When the ratio in which the cyclic carbonate or the aliphatic carbonate
derivatives are added is less than 0.01 weight %, sufficient wear
resistance cannot be obtained. On the other hand, when the ratio in which
the cyclic carbonate or the aliphatic carbonate derivatives are added is
larger than 5.0 weight %, the lubricity improving agent cannot be
completely dissolved in the refrigerating machine oil thereby to cause
choking in a dryer or a capillary tube.
The refrigerating machine oil composition can be added with an antioxidant,
an acid getter, a defoamer, a metal deactivator and the like within a
range not interfering with the object of the present invention.
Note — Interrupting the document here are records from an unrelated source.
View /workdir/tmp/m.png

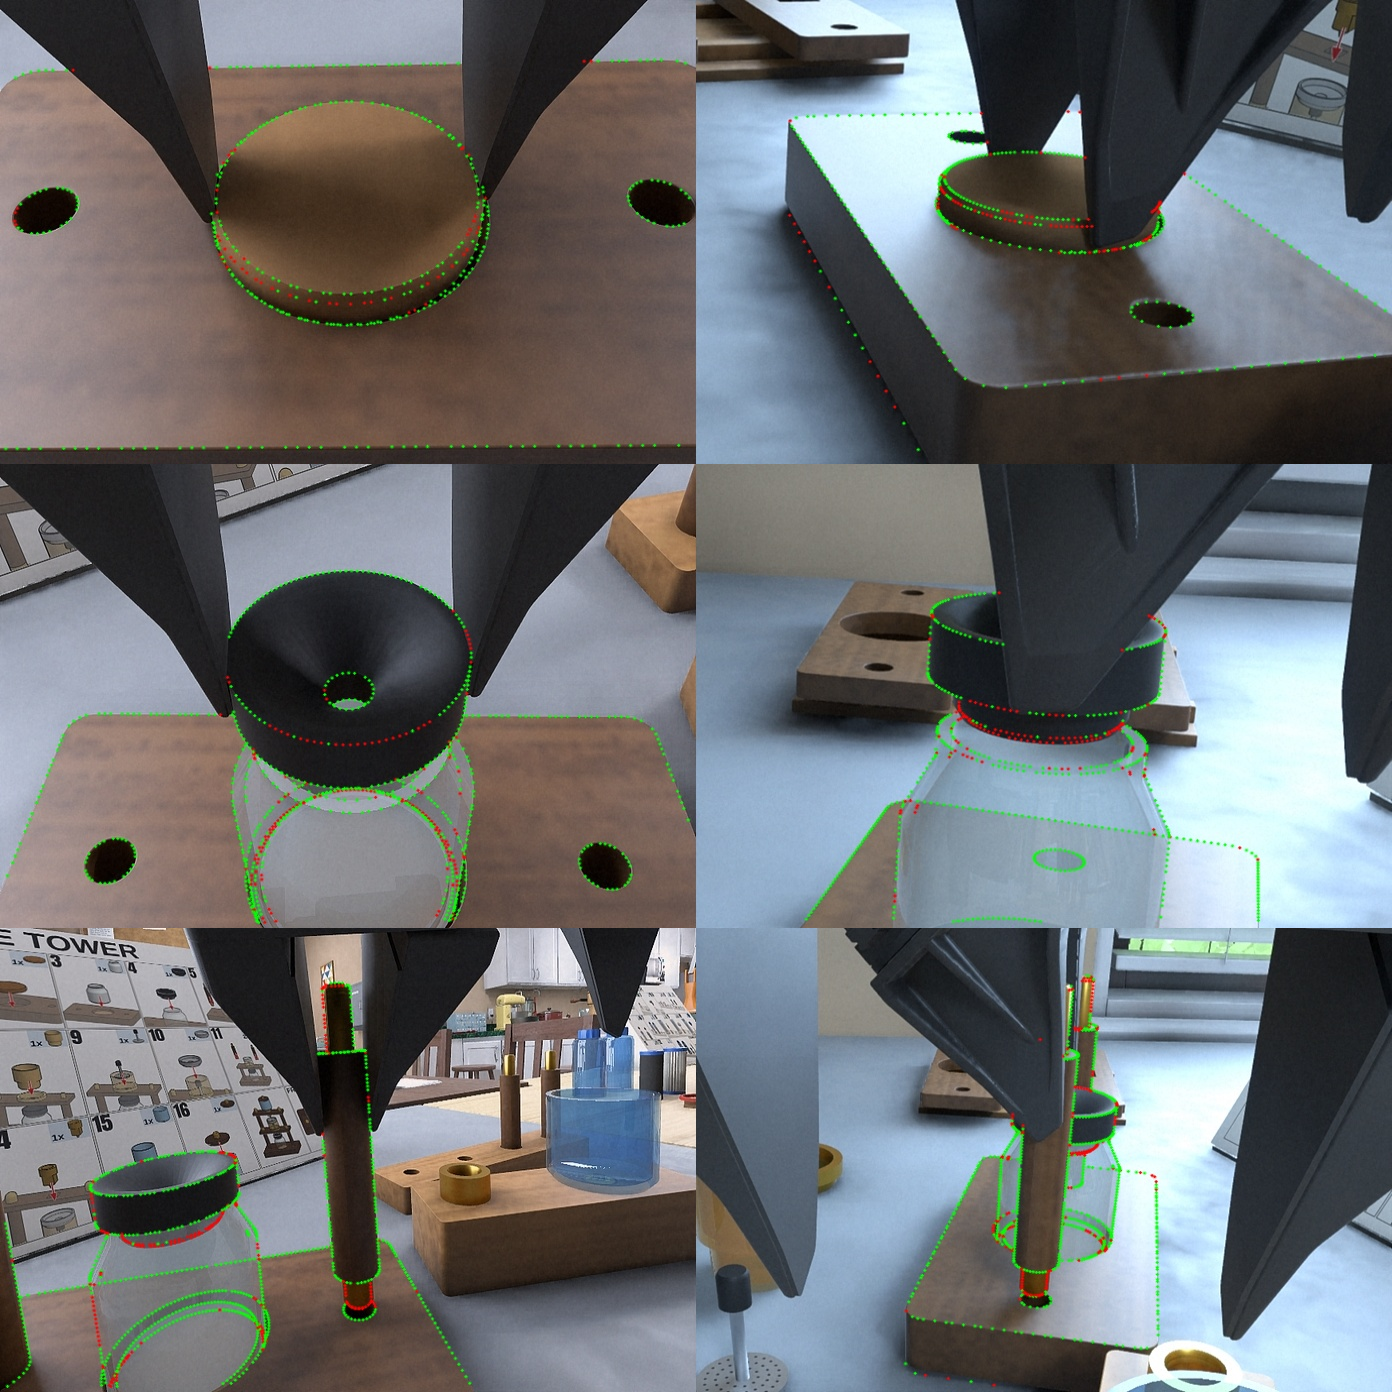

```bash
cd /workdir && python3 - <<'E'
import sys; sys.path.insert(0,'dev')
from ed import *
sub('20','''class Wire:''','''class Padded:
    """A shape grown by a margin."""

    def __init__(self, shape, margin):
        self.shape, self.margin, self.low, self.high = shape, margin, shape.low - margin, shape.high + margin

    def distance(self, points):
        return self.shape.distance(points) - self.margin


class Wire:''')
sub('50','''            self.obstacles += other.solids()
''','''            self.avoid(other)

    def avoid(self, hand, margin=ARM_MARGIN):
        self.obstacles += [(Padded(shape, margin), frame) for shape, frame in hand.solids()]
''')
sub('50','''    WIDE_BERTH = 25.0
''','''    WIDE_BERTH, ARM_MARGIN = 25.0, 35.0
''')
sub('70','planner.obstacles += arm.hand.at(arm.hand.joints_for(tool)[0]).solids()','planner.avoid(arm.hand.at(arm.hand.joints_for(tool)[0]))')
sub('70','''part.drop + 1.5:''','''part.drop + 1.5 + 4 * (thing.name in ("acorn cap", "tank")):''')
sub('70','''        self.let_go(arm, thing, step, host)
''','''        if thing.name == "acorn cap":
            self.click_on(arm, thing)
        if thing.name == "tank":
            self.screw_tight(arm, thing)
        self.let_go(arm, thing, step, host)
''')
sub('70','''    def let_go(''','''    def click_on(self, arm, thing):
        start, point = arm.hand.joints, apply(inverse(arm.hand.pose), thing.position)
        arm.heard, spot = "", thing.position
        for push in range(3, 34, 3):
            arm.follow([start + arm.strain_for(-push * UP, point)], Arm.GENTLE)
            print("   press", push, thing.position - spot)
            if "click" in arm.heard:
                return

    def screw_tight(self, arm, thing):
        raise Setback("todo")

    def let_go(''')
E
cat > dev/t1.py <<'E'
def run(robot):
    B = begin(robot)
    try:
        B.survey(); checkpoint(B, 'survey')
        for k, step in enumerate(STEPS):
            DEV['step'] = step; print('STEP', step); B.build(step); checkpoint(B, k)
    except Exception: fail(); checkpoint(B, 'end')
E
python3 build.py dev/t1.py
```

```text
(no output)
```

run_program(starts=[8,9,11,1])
By adding the cyclic carbonate or the aliphatic carbonate derivatives to
the refrigerating machine oil, an adsorbed film is formed on sliding
surfaces, so that metal-to-metal contact is prevented, the coefficient of
friction is decreased, and the wear resistance is substantially improved.
In a refrigeration system comprising a compressing means, a condensing
means, an expanding means and an evaporating means, the refrigeration
system in accordance with the present invention is characterized in that
an operating medium for the refrigeration system having a
hydrofluorocarbon group refrigerant or a hydrocarbon group refrigerant and
a refrigerating machine oil contains a single component of a compound or a
mixture of compounds selected from the group consisting of cyclic
carbonates and aliphatic carbonate derivatives.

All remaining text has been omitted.